Qurthuby hanyalah muqollid
(pengikut) dari Sigmund Freud, psikolog kenamaan asal Austria yang
membumikan konsep psikoanalisis. Ia mengatakan ketika dorongan seksual
sudah menggelora dalam diri pria maupun wanita, maka sudah selayaknya
mereka tuntaskan lewat jalan perzinahan, tanpa harus melalui alur
pernikahan. Maka itu Freud menuding orang yang senantiasa menjaga
akhlaknya rentan terserang gangguan psikologis seperti neurosis.
Kini
Freud memang telah mati, namun gagasan itu membekas dalam pribadi
orang Barat. Jika anda kerap menyaksikan berita Olahraga, pembawa acara
sering memberitakan bahwa salah seorang pemain sepakbola di Inggris
telah memiliki anak dari pacarnya, ya pacar dan bukan istri. Karena
konsep pernikahan sudah mendebu di benua biru.
Pasca
kematian Freud, muncul banyak pengganti yang tidak lebih ekstrem,
salah satunya Lawrence Kohlberg. Ia adalah pengusung metode pendidikan
Karakter. Metode ini sudah gagal di Barat dan sekarang diimpor ke
negeri-negeri muslim, termasuk Indonesia.
Wajah
pendidikan Karakter terlihat manis. Ia mentitah agar para siswa
berperilaku jujur dan memegang komitmen. Namun ia tidak memliki dasar
agama, jika seorang remaja memilih untuk hidup tanpa tuhan, tidak
menjadi persoalan dalam pendidikan karakter, asal itu dapat
dipertanggungjawabkan.
Begitu
pula masalah hubungan seks. Bagi Kohlbergian, kita tidak boleh
menyalahkan seorang anak perempuan yang hamil di luar nikah, sebab
masalah baik atau buruk menjadi relative. Pendidikan Karakter
pun tidak boleh menghakiminya, karena anak akan jatuh salah jika ia
tidak bisa mempertanggungjawabkan hubungan seksnya. Jadi jika remaja
perempuan hamil masih bisa terbebas dari “dosa”, asal ia siap menjadi
ibu. Urusan benar atau salah tergantung tanggung jawab, bukan agama.
Maka
tak heran, ketika Lawrence Kohlberg lebih memilih bunuh diri dengan
menyelam di laut yang dingin pun disambut gembira oleh masyarakat Barat.

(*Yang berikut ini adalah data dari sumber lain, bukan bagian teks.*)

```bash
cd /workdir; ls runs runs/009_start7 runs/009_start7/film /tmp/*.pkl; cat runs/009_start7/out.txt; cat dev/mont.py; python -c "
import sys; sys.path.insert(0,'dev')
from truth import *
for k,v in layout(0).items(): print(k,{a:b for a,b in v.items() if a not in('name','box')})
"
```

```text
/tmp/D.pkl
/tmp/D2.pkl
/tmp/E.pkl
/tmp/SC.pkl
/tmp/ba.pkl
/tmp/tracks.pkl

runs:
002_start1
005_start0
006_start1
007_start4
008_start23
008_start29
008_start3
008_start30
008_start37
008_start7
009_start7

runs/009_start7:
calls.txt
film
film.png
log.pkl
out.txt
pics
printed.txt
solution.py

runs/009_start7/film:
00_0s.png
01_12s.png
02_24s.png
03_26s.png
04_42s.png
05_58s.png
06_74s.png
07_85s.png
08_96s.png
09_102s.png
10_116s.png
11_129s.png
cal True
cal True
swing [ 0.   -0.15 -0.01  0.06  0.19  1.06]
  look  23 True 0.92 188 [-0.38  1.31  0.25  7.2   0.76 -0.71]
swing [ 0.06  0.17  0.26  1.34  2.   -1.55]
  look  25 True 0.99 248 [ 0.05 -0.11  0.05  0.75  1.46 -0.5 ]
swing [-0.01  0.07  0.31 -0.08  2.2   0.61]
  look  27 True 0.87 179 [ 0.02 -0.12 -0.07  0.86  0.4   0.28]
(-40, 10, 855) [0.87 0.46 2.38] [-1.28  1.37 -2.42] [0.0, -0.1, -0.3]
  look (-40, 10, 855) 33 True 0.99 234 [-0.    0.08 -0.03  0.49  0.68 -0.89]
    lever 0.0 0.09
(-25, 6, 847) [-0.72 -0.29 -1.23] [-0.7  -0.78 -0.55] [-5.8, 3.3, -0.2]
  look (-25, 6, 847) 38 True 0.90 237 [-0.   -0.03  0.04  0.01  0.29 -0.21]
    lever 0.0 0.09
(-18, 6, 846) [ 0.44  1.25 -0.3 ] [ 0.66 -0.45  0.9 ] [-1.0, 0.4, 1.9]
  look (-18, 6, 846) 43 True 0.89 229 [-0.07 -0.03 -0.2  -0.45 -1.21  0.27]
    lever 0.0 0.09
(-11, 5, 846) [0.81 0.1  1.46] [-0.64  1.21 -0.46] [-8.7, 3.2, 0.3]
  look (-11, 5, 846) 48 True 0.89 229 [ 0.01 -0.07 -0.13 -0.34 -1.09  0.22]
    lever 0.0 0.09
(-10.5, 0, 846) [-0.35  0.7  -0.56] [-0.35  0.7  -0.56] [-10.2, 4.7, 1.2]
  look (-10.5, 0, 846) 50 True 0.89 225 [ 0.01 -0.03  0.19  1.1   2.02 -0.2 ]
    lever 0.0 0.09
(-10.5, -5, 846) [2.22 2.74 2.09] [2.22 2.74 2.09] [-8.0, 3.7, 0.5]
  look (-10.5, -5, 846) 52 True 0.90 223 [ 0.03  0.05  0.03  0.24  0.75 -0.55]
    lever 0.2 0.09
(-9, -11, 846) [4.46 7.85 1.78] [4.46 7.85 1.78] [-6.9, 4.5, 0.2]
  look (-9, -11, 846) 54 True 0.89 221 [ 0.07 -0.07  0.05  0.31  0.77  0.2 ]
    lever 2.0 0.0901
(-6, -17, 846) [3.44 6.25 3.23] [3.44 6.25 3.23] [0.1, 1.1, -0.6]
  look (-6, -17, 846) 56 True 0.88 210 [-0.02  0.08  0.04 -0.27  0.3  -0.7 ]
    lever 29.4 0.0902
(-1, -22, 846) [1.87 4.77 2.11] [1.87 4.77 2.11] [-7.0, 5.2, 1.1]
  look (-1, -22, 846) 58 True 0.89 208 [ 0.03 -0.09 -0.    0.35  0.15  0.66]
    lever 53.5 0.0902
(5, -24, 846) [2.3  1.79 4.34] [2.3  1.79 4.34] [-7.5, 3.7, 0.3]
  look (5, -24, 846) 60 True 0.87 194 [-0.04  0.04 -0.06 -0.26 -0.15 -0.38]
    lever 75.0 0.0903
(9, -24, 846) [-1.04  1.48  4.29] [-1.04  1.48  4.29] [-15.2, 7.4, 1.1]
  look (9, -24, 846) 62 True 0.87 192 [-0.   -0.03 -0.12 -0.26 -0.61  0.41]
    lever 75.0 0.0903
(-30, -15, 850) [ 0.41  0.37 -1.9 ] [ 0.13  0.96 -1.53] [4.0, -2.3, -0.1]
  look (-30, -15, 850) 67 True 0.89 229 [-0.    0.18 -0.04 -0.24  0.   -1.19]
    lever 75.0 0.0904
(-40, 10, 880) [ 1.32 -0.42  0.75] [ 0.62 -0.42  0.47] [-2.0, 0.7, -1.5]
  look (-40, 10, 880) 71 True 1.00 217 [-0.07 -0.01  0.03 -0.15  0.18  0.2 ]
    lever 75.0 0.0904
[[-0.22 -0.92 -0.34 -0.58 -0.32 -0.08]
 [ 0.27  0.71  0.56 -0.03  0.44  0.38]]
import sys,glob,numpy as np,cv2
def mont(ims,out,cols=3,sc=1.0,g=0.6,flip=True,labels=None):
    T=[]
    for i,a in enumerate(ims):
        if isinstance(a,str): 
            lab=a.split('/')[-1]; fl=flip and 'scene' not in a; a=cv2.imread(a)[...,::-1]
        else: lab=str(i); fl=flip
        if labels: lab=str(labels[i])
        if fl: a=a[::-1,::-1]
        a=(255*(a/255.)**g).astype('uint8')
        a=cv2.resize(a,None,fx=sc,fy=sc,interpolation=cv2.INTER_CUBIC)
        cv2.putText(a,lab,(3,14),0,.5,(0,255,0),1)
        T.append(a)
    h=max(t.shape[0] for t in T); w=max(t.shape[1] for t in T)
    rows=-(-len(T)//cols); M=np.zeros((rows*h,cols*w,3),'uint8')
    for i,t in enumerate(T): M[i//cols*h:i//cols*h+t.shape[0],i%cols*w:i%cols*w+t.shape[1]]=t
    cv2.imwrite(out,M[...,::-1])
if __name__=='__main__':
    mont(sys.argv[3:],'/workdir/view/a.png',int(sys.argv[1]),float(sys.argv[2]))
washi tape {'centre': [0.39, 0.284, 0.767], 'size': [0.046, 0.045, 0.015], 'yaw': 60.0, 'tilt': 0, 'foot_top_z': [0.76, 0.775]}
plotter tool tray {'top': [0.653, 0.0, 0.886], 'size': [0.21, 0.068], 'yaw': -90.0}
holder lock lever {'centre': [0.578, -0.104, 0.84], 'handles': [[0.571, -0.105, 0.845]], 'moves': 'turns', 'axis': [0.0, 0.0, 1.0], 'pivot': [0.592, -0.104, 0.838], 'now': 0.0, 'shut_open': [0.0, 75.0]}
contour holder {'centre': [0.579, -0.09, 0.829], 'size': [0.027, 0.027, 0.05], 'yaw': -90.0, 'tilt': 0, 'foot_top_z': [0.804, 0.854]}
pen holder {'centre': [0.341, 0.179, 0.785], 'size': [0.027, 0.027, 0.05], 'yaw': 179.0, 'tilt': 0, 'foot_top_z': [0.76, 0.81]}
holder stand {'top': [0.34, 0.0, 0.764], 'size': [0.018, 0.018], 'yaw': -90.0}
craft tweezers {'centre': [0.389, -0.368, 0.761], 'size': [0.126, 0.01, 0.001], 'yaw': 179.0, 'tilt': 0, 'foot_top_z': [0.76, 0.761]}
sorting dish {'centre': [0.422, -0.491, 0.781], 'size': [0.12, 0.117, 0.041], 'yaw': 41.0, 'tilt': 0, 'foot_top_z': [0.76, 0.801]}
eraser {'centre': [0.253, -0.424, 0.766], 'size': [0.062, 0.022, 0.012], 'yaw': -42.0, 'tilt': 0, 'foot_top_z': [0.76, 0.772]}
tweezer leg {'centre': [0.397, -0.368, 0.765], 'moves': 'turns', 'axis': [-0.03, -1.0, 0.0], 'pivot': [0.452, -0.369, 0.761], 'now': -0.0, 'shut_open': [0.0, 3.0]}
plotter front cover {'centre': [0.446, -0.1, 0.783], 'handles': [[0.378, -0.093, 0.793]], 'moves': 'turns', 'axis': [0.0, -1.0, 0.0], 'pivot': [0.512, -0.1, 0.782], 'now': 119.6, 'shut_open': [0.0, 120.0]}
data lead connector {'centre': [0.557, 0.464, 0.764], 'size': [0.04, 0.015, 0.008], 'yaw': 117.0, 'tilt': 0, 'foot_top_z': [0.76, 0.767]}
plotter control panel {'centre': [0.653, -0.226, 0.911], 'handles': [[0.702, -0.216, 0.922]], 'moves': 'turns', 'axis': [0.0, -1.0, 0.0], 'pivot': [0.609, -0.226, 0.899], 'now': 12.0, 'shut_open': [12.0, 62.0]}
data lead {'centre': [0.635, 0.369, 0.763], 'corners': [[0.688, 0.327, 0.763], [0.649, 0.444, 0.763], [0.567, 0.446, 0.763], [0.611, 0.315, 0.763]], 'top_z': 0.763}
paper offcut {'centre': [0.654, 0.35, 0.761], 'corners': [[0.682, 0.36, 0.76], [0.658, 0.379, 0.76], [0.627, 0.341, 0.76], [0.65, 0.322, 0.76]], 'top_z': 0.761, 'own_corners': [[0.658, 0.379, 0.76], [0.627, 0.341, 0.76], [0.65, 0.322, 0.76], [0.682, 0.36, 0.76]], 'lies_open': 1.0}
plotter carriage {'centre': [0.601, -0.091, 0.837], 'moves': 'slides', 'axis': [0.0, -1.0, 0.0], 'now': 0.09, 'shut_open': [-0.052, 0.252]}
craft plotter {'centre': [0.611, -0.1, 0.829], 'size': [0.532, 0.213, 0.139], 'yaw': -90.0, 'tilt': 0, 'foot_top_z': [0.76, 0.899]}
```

Alasannya bisa membuat kita sebagai umat muslim tertawa: Kohlberg
telah memilih jalan yang memang ia kehendaki. Ya terlepas dari dia yang
akan masuk neraka jahnam. Sebuah metode berfikir yang terlalu konyol
untuk kita fahami.
Kita
kembali lagi ke masalah perempuan. Kehidupan Barat yang bebas
sejatinya diawali dari kehendak dari kalangan wanita untuk hidup bebas
dan meredeka sesukanya. M. Thalib, cendekiawan muslim yang telah
menulis puluhan buku tentang pendidikan Islam juga menekankan bagaimana
proyek Zionis dibalik wacana pembebasan wanita di Barat. Menurutnya
kaum Yahudi memiliki peran kuat dibalik slogan Liberty, Egality dan Fraiternity (kebebasan, persamaan dan persaudaraan) kepada bangsa Perancis.
Hal
ini dipropagandakan oleh Zionis dan disebarkan ke penjuru dunia hingga
kita bisa merasakan apa yang disebut Hak Asasi Manusia dan Feminisme
pada saat ini. Dalam bukunya, “Pergaulan Bebas, Prostitusi, dan Wanita”, M. Thalib menulis,
“Slogan-slogan
inilah yang membuat orang-orang bodoh turut serta mengulang-ulanginya
di seluruh penjuru dunia di kemudian hari, tanpa berfikir dan memakai
akalnya lagi.”
Mungkin
terasa ganjil bagi kita, mengapa Yahudi sebagai bangsa yang pongah
begitu takut dengan perempuan? Jawabannya sederhana: membiarkan seorang
wanita tumbuh menjadi solihah adalah alamat “kiamat” bagi mereka.
Jika
seorang ibu yang solehah bisa mengasuh 5 anak muslim di keluarganya
untuk tumbuh menjadi generasi mujahid. Kita bisa hitung berapa banyak
generasi yang bisa dihasilkan dari 800 juta perempuan muslim saat ini?
Seorang
sahabat pernah bertanya kepada Rasulullah, “Siapakah manusia di muka
Bumi ini yang harus diperlakukan dengan cara yang paling baik ?”. Rasul
menjawab, “Ibumu”. “Setelah itu siapa lagi ya Rasul”. Sekali lagi Rasul
menjawab, “Ibumu”. Sahabat bertanya kembali, “Kemudian siapa?”.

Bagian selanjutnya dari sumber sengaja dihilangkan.